Pomysł prezydenta nie został zbyt ciepło przyjęty w obozie rządzącym. ‒ Szanujemy inicjatywę ustawodawczą pana prezydenta, ale jest rządowy projekt, który jest na finalnym etapie prac i zapewnia stabilizację prawną ‒ mówi DGP Anita Czerwińska, rzeczniczka PiS. Jeszcze ostrzej o ustawie mówią ziobryści. Wiceminister sprawiedliwości Marcin Warchoł ocenił, że prezydenckie propozycje dotyczące Sądu Najwyższego „niczego nie rozwiązują i mogą przyczynić się do pogłębienia chaosu i anarchii”.
Nasz rozmówca z otoczenia premiera Morawieckiego przyznaje, że otwarte zignorowanie projektu prezydenta i forsowanie projektu rządowego może skończyć się brakiem podpisu głowy państwa. ‒ Dlatego być może na etapie prac parlamentarnych oba projekty zostaną połączone, by uniknąć weta ‒ wskazuje.
Pożar już mamy
Pytanie, czy to będzie do zaakceptowania dla wszystkich działaczy Zjednoczonej Prawicy. Jeden z nich przekonuje, że Andrzej Duda, prezentując własny projekt, „popełnił strategiczny błąd rzutujący na całą jego prezydenturę”. ‒ Teraz nie będzie wyjścia i trzeba będzie na nowo zacząć przypominać, że po wetach z 2017 r. wszystkie ustawy sądowe są w praktyce ustawami Andrzeja Dudy i teraz on sam zaczyna je prostować ‒ odgraża się polityk.
Jego zdaniem przyjęcie prezydenckiego projektu oznaczałoby, że sądy, zamiast orzekać w bieżących sprawach, zajmą się weryfikacją dużej części z ponad miliona orzeczeń wydanych przez sędziów nominowanych przez obecną KRS. ‒ Dziś też zdarza się podważanie statusów sędziowskich, ale to są wciąż pojedyncze wyroki. Andrzej Duda chce z tego zrobić problem systemowy, z małego ogniska wywołać gigantyczny pożar całego lasu ‒ dodaje nasz rozmówca ze Zjednoczonej Prawicy.
‒ Nietrafiona alegoria. My już dziś mamy pożar całego lasu, a Andrzej Duda próbuje go gasić i upewnić się, że szkody nie będą jeszcze większe ‒ ripostuje osoba z rządu. Choć przyznaje, że rząd szczegóły projektu prezydenta poznał dopiero w piątek, na spotkaniu w Radzie Bezpieczeństwa Narodowego. ‒ Ale przez cały czas braliśmy pod uwagę wariant, że prezydent wyjdzie z jakąś inicjatywą ‒ zastrzega rozmówca DGP.
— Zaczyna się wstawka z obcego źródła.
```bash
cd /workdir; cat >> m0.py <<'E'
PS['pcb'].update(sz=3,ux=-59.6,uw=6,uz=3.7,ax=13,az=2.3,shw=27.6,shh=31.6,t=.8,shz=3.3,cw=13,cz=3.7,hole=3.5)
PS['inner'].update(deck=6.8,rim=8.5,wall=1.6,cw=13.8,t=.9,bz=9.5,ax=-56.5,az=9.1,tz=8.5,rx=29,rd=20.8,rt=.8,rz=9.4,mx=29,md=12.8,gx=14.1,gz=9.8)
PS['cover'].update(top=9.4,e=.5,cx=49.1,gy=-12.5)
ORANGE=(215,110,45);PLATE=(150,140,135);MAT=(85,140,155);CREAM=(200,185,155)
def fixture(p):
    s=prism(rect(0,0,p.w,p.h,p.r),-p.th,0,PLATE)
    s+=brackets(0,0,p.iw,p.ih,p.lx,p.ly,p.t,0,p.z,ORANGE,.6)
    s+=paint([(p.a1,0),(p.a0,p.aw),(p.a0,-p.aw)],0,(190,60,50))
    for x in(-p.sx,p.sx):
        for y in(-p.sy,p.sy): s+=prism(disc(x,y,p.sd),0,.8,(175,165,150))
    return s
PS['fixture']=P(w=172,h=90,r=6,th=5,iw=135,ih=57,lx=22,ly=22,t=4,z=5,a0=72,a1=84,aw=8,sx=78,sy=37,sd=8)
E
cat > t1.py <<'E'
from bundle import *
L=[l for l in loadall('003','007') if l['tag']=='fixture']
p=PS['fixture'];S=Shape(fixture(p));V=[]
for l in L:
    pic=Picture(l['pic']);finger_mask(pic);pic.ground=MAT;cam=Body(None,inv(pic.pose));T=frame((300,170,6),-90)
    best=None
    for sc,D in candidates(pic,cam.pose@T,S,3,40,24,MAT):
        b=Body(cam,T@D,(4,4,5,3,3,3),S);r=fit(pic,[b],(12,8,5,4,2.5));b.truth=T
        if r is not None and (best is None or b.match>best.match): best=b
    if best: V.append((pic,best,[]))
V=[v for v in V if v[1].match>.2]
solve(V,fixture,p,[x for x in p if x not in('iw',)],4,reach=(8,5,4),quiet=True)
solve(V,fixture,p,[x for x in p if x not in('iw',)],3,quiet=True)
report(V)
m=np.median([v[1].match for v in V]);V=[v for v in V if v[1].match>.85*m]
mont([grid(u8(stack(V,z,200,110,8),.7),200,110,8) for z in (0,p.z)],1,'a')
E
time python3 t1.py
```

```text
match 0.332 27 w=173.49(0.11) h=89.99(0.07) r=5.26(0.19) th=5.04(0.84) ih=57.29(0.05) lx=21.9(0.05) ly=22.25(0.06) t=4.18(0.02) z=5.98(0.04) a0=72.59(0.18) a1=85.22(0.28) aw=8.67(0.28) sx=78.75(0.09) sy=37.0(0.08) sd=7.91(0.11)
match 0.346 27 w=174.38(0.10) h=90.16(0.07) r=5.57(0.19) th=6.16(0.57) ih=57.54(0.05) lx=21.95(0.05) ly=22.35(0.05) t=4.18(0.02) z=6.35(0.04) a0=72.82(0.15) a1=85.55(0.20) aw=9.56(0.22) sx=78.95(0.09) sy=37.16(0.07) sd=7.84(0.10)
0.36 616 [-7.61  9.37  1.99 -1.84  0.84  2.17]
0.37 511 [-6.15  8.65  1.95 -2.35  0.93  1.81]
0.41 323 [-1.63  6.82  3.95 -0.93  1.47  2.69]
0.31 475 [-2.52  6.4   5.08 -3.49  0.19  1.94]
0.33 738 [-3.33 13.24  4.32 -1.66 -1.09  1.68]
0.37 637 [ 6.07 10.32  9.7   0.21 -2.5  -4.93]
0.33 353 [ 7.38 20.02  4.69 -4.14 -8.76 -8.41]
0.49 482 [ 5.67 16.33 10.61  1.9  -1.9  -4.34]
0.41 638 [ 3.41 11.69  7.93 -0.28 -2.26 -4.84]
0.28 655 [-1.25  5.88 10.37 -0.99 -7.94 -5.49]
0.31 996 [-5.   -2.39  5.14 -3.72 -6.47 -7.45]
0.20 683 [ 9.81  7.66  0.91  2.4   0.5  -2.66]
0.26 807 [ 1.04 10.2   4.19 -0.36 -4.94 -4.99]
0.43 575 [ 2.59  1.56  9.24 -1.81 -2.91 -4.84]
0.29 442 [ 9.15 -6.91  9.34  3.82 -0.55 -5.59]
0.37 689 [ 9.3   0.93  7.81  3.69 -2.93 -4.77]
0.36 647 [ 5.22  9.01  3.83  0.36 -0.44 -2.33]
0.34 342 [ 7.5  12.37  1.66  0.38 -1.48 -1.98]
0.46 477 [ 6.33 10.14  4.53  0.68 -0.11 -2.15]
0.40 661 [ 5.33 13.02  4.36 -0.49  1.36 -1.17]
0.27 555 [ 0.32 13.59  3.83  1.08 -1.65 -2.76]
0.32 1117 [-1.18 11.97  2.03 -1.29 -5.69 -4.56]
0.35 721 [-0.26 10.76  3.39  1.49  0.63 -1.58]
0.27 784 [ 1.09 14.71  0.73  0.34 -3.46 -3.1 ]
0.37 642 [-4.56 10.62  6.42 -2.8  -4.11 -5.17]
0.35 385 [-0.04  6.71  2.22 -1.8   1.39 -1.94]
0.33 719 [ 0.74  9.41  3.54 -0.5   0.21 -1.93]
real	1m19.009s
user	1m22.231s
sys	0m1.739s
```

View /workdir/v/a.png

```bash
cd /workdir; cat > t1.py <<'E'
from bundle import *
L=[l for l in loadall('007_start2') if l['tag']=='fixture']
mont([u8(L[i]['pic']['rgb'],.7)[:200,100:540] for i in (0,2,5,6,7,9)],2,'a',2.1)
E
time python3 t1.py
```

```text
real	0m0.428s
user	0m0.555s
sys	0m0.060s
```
‒ To, że są głosy krytyki ze strony opozycji i części polityków koalicji rządzącej, potwierdza tylko, że prezydent nie po to zgłosił tę inicjatywę, by teraz go wszyscy chwalili, tylko po to, by rozwiązać konkretny problem ‒ komentuje Paweł Szrot, szef gabinetu prezydenta. ‒ Wiele propozycji w przedłożeniu prezydenta, które rzeczywiście mogą dla niektórych mieć trudny charakter, zmierzają do rozwiązania konkretnych problemów, takich jak status sędziów w likwidowanej ID SN, czy wprowadzają tzw. test bezstronności ‒ dodaje.
Zdaniem polityków PiS, jeśli ziobryści stawaliby okoniem, być może trzeba będzie polegać na głosach opozycji. Ale tam również nie ma wielkiego entuzjazmu do prezydenckich propozycji. ‒ My przygotowaliśmy projekt wspólnie z organizacjami społecznymi: Iustitią, Wolnymi Sądami. Wkrótce zostanie on złożony i liczymy, że będzie szybko procedowany ‒ mówi Marcin Kierwiński z KO.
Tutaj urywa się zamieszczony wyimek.